Unfortunately, another social media reality that women face comes in the form of violence and online hate, often as they begin to date and use dating apps. In a nonscientific Columbia Journalism Investigations survey of 1,200 women who dated online, a jaw-dropping 31 percent said they’d been sexually assaulted by someone they met on a dating site. I also explore new forms of violence against women such as sexploitation and so-called “revenge porn” (blackmailing someone with explicit photos or video content) that are now being committed on social networks — and offer specific advice for how women can protect themselves.

Sometimes women receive or witness so much online hate that they flee social networks altogether. While social media companies have defended their decisions to host hateful content on their sites by claiming that they’re promoting “free speech,” what they’re actually doing is silencing the many women witnessing and experiencing such abuse.

While it may be tempting to clap back when we see women attacked or people sharing sexist or misogynistic content online, I argue that it’s not the right response. Responding directly to such content only increases the amount of engagement it receives, which often triggers social networks’ algorithms to show it to more users. Instead, it’s better to buoy women (and, indeed, people of all genders) who are unfairly attacked online by posting about things like their professional accomplishments — and reporting the abuse directly to social networks in order to encourage them to take it down.

While I offer a lot of solutions for tech companies and lawmakers to implement, ultimately, we as users need to radically rethink the ways in which we engage with social media. If we all created and amplified more content about issues that affect us and changed who we follow, what we share and what we do when we witness online attacks, we could use social networks to empower ourselves and other women.

I encourage everyone to think about using their social platforms to bolster the people and causes they care about — and perhaps their own careers, thanks to FDU’s new social media concentration.

Communication majors on both New Jersey campuses now have the option to select a concentration in social media as part of a new program, created by Kara Alaimo when she joined FDU in 2023. Students in other majors can also declare a minor in social media. Many students are interested in careers managing the social media accounts of brands, people and organizations. There are lots of such job opportunities — and recent graduates often enjoy a great deal of freedom and room for growth in these positions, as their more seasoned bosses frequently look to them for guidance on how to use the latest apps creatively and effectively. FDU’s new social media concentration prepares students for these opportunities by teaching them social media strategy and content creation.

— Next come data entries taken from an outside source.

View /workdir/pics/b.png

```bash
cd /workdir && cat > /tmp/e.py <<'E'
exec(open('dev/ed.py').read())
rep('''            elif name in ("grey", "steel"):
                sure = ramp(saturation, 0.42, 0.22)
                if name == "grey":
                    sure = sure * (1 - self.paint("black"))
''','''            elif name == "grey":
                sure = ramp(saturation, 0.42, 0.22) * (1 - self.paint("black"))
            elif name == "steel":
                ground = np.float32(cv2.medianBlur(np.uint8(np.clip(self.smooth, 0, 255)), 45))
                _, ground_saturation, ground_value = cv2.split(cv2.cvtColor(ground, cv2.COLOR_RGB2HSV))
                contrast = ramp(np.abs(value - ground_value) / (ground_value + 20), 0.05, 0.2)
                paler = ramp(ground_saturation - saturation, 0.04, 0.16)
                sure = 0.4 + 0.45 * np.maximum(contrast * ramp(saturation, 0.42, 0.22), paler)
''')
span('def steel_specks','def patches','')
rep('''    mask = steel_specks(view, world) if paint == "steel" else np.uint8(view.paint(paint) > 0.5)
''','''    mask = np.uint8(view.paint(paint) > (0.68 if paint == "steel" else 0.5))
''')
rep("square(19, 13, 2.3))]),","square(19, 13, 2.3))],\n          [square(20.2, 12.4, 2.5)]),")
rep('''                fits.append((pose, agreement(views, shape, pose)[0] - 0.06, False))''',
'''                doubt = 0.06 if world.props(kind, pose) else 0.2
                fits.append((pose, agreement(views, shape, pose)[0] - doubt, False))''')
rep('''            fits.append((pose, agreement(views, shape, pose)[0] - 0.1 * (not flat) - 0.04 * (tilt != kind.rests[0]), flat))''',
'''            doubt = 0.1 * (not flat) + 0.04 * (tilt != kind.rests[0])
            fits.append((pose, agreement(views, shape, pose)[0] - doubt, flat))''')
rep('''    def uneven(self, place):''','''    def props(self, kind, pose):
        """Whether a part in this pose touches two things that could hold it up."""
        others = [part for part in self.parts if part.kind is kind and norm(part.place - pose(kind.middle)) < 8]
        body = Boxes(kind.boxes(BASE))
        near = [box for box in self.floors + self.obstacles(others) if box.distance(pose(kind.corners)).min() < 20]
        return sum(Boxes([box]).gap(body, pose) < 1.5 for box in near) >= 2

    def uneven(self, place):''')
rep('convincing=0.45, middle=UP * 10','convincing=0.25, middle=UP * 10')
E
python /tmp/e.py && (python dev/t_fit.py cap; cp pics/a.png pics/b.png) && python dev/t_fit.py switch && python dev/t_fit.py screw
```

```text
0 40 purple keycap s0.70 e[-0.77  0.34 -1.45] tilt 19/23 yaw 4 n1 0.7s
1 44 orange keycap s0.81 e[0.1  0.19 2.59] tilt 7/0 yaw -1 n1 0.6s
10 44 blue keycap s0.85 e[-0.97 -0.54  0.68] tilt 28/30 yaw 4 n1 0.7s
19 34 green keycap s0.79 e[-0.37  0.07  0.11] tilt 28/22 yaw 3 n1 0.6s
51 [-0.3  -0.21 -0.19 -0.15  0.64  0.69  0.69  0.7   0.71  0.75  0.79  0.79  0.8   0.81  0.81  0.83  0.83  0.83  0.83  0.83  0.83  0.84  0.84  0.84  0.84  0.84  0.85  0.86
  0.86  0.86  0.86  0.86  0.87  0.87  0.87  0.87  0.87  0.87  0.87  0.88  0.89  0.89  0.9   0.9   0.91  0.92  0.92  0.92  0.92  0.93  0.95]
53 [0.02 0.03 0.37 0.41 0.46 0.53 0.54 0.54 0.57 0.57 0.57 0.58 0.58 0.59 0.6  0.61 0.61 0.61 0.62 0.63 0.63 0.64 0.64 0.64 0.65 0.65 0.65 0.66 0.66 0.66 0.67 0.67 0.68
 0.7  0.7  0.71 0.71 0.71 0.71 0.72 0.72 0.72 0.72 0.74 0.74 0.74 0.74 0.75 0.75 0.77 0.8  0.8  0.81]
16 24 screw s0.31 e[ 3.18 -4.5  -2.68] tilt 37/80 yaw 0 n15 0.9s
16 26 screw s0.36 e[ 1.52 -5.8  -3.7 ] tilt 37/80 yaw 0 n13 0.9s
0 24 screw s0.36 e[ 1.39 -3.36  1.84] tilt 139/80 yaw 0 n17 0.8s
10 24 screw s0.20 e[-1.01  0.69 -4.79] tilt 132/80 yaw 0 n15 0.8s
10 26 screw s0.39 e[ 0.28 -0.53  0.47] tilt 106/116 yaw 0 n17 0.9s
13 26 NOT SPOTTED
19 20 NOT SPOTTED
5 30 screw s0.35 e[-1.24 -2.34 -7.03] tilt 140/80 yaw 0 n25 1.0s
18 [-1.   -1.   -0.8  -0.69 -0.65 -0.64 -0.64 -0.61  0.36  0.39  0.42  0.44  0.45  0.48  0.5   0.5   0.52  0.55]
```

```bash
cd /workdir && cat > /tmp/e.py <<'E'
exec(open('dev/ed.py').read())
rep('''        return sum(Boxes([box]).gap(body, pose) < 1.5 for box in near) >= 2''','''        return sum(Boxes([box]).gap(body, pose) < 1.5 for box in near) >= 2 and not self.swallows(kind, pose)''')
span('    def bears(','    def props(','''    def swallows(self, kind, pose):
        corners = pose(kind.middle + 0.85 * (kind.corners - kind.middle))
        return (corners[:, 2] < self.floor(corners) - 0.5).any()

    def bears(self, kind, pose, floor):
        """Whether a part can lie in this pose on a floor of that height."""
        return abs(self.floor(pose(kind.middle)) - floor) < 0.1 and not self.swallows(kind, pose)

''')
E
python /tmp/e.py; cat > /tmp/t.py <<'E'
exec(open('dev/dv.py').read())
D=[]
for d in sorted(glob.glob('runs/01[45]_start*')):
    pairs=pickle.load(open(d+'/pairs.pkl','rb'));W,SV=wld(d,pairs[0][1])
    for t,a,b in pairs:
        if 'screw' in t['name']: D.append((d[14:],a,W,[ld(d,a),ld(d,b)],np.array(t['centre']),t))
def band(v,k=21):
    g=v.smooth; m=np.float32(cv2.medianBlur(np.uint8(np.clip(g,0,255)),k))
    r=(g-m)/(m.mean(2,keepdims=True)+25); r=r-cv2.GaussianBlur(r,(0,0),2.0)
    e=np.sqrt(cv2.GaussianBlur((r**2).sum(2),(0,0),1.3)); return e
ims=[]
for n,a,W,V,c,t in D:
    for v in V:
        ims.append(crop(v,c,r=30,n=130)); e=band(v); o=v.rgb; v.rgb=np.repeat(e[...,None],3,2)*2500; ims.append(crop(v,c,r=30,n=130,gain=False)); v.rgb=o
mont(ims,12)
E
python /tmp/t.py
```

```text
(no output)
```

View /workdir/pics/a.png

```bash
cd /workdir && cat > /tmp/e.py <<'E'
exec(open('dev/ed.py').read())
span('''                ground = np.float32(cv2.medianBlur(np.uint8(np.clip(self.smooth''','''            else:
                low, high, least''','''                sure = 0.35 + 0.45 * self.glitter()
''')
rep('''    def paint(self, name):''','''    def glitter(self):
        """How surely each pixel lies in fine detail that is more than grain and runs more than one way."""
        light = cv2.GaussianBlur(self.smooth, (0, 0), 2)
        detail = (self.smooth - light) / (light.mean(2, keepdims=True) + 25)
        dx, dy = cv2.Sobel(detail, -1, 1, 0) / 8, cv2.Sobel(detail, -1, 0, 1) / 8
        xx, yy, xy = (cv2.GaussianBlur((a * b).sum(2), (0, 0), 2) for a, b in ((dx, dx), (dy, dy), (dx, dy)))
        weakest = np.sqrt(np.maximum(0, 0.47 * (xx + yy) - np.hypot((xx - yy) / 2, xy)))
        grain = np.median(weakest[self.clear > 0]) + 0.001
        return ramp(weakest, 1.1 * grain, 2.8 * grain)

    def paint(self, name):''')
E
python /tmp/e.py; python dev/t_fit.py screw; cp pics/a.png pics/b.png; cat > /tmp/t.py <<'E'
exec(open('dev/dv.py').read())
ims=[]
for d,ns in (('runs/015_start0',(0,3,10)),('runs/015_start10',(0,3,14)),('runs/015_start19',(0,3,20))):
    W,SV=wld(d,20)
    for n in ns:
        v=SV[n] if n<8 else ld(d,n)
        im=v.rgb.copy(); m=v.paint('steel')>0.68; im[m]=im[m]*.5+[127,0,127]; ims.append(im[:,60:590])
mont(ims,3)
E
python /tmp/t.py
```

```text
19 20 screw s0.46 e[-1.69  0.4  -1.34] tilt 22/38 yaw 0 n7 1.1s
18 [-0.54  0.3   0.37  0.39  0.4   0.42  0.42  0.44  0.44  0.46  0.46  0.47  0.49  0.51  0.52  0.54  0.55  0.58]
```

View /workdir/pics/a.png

The concentration also prepares students to work for social networks and other tech companies. Students will explore how social media is impacting society and how social networks can be designed to eliminate or reduce problems such as trolling, algorithm biases, and “filter bubbles,” which is when apps only show users content they think we will (literally) like, leaving us unexposed to other opinions and ideas. “In training FDU students to manage social networks responsibly, I hope to prepare them to solve some of the problems I write about in my book,” says Alaimo.

Headshot portrait of a woman with brown hair.

Kara Alaimo is deputy chair and associate professor of communication at FDU. She coordinates the communication program on the Metropolitan Campus and the social media concentration on both New Jersey campuses.

Alaimo has been writing for CNN Opinion about the impact of social media and issues affecting women since 2016, and is author of Over the Influence: Why Social Media Is Toxic for Women and Girls and How We Can Take It Back. She’s a former communicator in the Obama administration and at the United Nations. Her research has been published in numerous academic journals and she is currently writing the third edition of her book Pitch, Tweet, or Engage on the Street: How to Practice Global Public Relations and Strategic Communication, which explains how to adapt communication strategies for different countries and cultures.